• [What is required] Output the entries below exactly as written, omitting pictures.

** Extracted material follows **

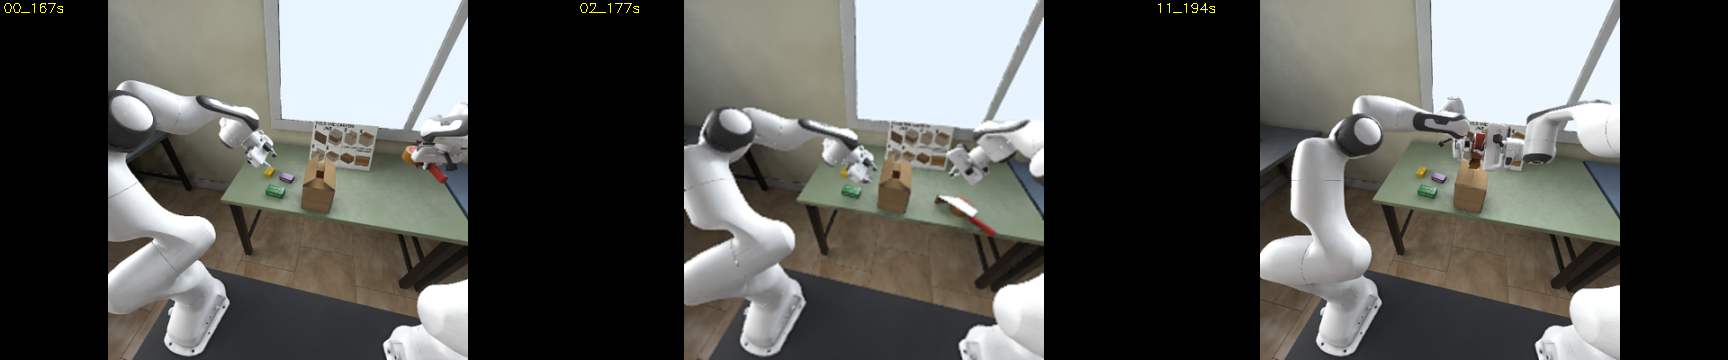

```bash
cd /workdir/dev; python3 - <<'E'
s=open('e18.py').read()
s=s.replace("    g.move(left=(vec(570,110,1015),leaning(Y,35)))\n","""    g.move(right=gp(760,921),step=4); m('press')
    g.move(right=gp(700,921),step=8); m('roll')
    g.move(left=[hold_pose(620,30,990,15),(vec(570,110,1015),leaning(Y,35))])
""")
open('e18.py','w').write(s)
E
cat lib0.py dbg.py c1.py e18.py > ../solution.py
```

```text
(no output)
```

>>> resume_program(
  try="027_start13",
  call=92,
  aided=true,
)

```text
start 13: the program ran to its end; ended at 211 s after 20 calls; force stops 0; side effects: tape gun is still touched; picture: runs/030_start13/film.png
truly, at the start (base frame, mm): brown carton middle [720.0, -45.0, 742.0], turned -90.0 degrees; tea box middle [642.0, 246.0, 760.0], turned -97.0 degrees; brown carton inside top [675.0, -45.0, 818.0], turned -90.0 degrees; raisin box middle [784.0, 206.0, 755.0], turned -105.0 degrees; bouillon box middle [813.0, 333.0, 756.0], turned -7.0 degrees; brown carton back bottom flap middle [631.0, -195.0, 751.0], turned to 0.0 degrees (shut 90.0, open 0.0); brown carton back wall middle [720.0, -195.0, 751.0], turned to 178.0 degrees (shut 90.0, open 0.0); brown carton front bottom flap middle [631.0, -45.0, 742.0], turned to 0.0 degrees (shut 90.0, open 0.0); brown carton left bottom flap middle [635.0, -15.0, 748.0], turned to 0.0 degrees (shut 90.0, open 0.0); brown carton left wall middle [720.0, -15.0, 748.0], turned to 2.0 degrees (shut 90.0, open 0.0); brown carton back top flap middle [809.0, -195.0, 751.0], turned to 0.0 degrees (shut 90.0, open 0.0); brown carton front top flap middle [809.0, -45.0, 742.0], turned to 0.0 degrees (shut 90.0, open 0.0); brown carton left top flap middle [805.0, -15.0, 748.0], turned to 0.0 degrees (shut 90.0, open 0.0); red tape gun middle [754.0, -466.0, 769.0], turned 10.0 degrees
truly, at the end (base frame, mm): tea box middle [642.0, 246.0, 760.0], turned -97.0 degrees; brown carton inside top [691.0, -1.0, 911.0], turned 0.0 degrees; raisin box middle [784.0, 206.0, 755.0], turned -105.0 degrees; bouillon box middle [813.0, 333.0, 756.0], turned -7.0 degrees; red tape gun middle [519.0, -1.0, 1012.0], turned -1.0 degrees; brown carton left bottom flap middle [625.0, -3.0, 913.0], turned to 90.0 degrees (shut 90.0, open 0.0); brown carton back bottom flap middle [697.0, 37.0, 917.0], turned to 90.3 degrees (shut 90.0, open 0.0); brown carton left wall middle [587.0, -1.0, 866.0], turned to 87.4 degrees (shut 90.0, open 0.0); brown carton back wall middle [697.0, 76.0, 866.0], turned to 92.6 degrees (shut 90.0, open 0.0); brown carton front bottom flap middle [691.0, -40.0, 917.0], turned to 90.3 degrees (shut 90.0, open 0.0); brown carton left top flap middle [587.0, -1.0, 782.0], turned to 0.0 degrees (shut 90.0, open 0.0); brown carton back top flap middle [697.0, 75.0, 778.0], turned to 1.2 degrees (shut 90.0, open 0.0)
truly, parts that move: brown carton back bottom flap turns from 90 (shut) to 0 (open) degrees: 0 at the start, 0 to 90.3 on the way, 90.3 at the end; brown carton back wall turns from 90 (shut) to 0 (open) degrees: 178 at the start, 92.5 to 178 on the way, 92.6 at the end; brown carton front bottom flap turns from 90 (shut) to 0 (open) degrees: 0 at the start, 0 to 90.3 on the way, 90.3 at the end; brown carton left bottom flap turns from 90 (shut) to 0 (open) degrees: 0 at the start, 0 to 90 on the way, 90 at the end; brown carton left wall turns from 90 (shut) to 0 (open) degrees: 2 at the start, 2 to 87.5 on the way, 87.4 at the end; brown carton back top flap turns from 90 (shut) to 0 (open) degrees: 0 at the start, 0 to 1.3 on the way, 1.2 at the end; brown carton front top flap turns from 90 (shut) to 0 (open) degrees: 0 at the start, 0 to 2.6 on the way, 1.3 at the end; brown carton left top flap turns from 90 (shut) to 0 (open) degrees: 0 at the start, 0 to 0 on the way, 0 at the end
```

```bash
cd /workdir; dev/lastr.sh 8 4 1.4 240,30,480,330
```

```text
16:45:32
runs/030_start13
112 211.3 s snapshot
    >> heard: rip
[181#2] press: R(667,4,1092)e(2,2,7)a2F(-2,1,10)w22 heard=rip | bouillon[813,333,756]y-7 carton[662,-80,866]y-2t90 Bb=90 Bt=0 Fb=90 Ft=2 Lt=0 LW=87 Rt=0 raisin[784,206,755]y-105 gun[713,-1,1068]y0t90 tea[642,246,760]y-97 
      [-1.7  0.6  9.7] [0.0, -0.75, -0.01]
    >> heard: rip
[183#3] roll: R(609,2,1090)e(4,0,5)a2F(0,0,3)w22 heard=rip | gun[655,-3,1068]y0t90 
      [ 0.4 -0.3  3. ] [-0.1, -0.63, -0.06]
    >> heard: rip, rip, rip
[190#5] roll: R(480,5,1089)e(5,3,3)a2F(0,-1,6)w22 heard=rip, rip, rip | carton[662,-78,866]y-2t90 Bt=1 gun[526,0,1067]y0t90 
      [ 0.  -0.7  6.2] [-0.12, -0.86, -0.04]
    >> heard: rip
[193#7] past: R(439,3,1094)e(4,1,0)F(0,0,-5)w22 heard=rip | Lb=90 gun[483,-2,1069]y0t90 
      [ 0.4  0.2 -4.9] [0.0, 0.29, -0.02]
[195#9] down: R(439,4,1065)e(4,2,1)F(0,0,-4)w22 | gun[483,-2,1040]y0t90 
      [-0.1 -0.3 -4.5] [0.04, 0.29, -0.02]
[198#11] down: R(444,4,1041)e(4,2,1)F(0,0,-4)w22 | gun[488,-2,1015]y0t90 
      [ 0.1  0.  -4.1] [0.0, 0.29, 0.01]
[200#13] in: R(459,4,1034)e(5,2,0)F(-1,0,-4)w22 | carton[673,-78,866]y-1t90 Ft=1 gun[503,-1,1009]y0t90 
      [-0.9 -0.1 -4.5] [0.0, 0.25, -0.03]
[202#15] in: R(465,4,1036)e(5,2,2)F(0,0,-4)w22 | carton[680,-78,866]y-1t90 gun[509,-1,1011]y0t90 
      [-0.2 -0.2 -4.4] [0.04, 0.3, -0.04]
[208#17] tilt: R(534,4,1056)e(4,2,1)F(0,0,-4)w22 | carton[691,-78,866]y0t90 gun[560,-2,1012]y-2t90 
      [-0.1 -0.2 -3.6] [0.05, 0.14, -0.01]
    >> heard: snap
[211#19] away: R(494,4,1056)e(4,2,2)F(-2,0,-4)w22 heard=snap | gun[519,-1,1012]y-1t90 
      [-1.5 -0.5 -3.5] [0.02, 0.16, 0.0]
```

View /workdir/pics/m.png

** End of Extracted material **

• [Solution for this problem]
```bash
cd /workdir/dev; python3 - <<'E'
s=open('e18.py').read()
s=s.replace("    g.move(left=(vec(570,110,1015),leaning(Y,35)))\n","""    g.move(right=gp(760,921),step=4); m('press')
    g.move(right=gp(700,921),step=8); m('roll')
    g.move(left=[hold_pose(620,30,990,15),(vec(570,110,1015),leaning(Y,35))])
""")
open('e18.py','w').write(s)
E
cat lib0.py dbg.py c1.py e18.py > ../solution.py
```

```text
(no output)
```

>>> resume_program(
  try="027_start13",
  call=92,
  aided=true,
)

```text
start 13: the program ran to its end; ended at 211 s after 20 calls; force stops 0; side effects: tape gun is still touched; picture: runs/030_start13/film.png
truly, at the start (base frame, mm): brown carton middle [720.0, -45.0, 742.0], turned -90.0 degrees; tea box middle [642.0, 246.0, 760.0], turned -97.0 degrees; brown carton inside top [675.0, -45.0, 818.0], turned -90.0 degrees; raisin box middle [784.0, 206.0, 755.0], turned -105.0 degrees; bouillon box middle [813.0, 333.0, 756.0], turned -7.0 degrees; brown carton back bottom flap middle [631.0, -195.0, 751.0], turned to 0.0 degrees (shut 90.0, open 0.0); brown carton back wall middle [720.0, -195.0, 751.0], turned to 178.0 degrees (shut 90.0, open 0.0); brown carton front bottom flap middle [631.0, -45.0, 742.0], turned to 0.0 degrees (shut 90.0, open 0.0); brown carton left bottom flap middle [635.0, -15.0, 748.0], turned to 0.0 degrees (shut 90.0, open 0.0); brown carton left wall middle [720.0, -15.0, 748.0], turned to 2.0 degrees (shut 90.0, open 0.0); brown carton back top flap middle [809.0, -195.0, 751.0], turned to 0.0 degrees (shut 90.0, open 0.0); brown carton front top flap middle [809.0, -45.0, 742.0], turned to 0.0 degrees (shut 90.0, open 0.0); brown carton left top flap middle [805.0, -15.0, 748.0], turned to 0.0 degrees (shut 90.0, open 0.0); red tape gun middle [754.0, -466.0, 769.0], turned 10.0 degrees
truly, at the end (base frame, mm): tea box middle [642.0, 246.0, 760.0], turned -97.0 degrees; brown carton inside top [691.0, -1.0, 911.0], turned 0.0 degrees; raisin box middle [784.0, 206.0, 755.0], turned -105.0 degrees; bouillon box middle [813.0, 333.0, 756.0], turned -7.0 degrees; red tape gun middle [519.0, -1.0, 1012.0], turned -1.0 degrees; brown carton left bottom flap middle [625.0, -3.0, 913.0], turned to 90.0 degrees (shut 90.0, open 0.0); brown carton back bottom flap middle [697.0, 37.0, 917.0], turned to 90.3 degrees (shut 90.0, open 0.0); brown carton left wall middle [587.0, -1.0, 866.0], turned to 87.4 degrees (shut 90.0, open 0.0); brown carton back wall middle [697.0, 76.0, 866.0], turned to 92.6 degrees (shut 90.0, open 0.0); brown carton front bottom flap middle [691.0, -40.0, 917.0], turned to 90.3 degrees (shut 90.0, open 0.0); brown carton left top flap middle [587.0, -1.0, 782.0], turned to 0.0 degrees (shut 90.0, open 0.0); brown carton back top flap middle [697.0, 75.0, 778.0], turned to 1.2 degrees (shut 90.0, open 0.0)
truly, parts that move: brown carton back bottom flap turns from 90 (shut) to 0 (open) degrees: 0 at the start, 0 to 90.3 on the way, 90.3 at the end; brown carton back wall turns from 90 (shut) to 0 (open) degrees: 178 at the start, 92.5 to 178 on the way, 92.6 at the end; brown carton front bottom flap turns from 90 (shut) to 0 (open) degrees: 0 at the start, 0 to 90.3 on the way, 90.3 at the end; brown carton left bottom flap turns from 90 (shut) to 0 (open) degrees: 0 at the start, 0 to 90 on the way, 90 at the end; brown carton left wall turns from 90 (shut) to 0 (open) degrees: 2 at the start, 2 to 87.5 on the way, 87.4 at the end; brown carton back top flap turns from 90 (shut) to 0 (open) degrees: 0 at the start, 0 to 1.3 on the way, 1.2 at the end; brown carton front top flap turns from 90 (shut) to 0 (open) degrees: 0 at the start, 0 to 2.6 on the way, 1.3 at the end; brown carton left top flap turns from 90 (shut) to 0 (open) degrees: 0 at the start, 0 to 0 on the way, 0 at the end
```

```bash
cd /workdir; dev/lastr.sh 8 4 1.4 240,30,480,330
```

```text
16:45:32
runs/030_start13
112 211.3 s snapshot
    >> heard: rip
[181#2] press: R(667,4,1092)e(2,2,7)a2F(-2,1,10)w22 heard=rip | bouillon[813,333,756]y-7 carton[662,-80,866]y-2t90 Bb=90 Bt=0 Fb=90 Ft=2 Lt=0 LW=87 Rt=0 raisin[784,206,755]y-105 gun[713,-1,1068]y0t90 tea[642,246,760]y-97 
      [-1.7  0.6  9.7] [0.0, -0.75, -0.01]
    >> heard: rip
[183#3] roll: R(609,2,1090)e(4,0,5)a2F(0,0,3)w22 heard=rip | gun[655,-3,1068]y0t90 
      [ 0.4 -0.3  3. ] [-0.1, -0.63, -0.06]
    >> heard: rip, rip, rip
[190#5] roll: R(480,5,1089)e(5,3,3)a2F(0,-1,6)w22 heard=rip, rip, rip | carton[662,-78,866]y-2t90 Bt=1 gun[526,0,1067]y0t90 
      [ 0.  -0.7  6.2] [-0.12, -0.86, -0.04]
    >> heard: rip
[193#7] past: R(439,3,1094)e(4,1,0)F(0,0,-5)w22 heard=rip | Lb=90 gun[483,-2,1069]y0t90 
      [ 0.4  0.2 -4.9] [0.0, 0.29, -0.02]
[195#9] down: R(439,4,1065)e(4,2,1)F(0,0,-4)w22 | gun[483,-2,1040]y0t90 
      [-0.1 -0.3 -4.5] [0.04, 0.29, -0.02]
[198#11] down: R(444,4,1041)e(4,2,1)F(0,0,-4)w22 | gun[488,-2,1015]y0t90 
      [ 0.1  0.  -4.1] [0.0, 0.29, 0.01]
[200#13] in: R(459,4,1034)e(5,2,0)F(-1,0,-4)w22 | carton[673,-78,866]y-1t90 Ft=1 gun[503,-1,1009]y0t90 
      [-0.9 -0.1 -4.5] [0.0, 0.25, -0.03]
[202#15] in: R(465,4,1036)e(5,2,2)F(0,0,-4)w22 | carton[680,-78,866]y-1t90 gun[509,-1,1011]y0t90 
      [-0.2 -0.2 -4.4] [0.04, 0.3, -0.04]
[208#17] tilt: R(534,4,1056)e(4,2,1)F(0,0,-4)w22 | carton[691,-78,866]y0t90 gun[560,-2,1012]y-2t90 
      [-0.1 -0.2 -3.6] [0.05, 0.14, -0.01]
    >> heard: snap
[211#19] away: R(494,4,1056)e(4,2,2)F(-2,0,-4)w22 heard=snap | gun[519,-1,1012]y-1t90 
      [-1.5 -0.5 -3.5] [0.02, 0.16, 0.0]
```

View /workdir/pics/m.png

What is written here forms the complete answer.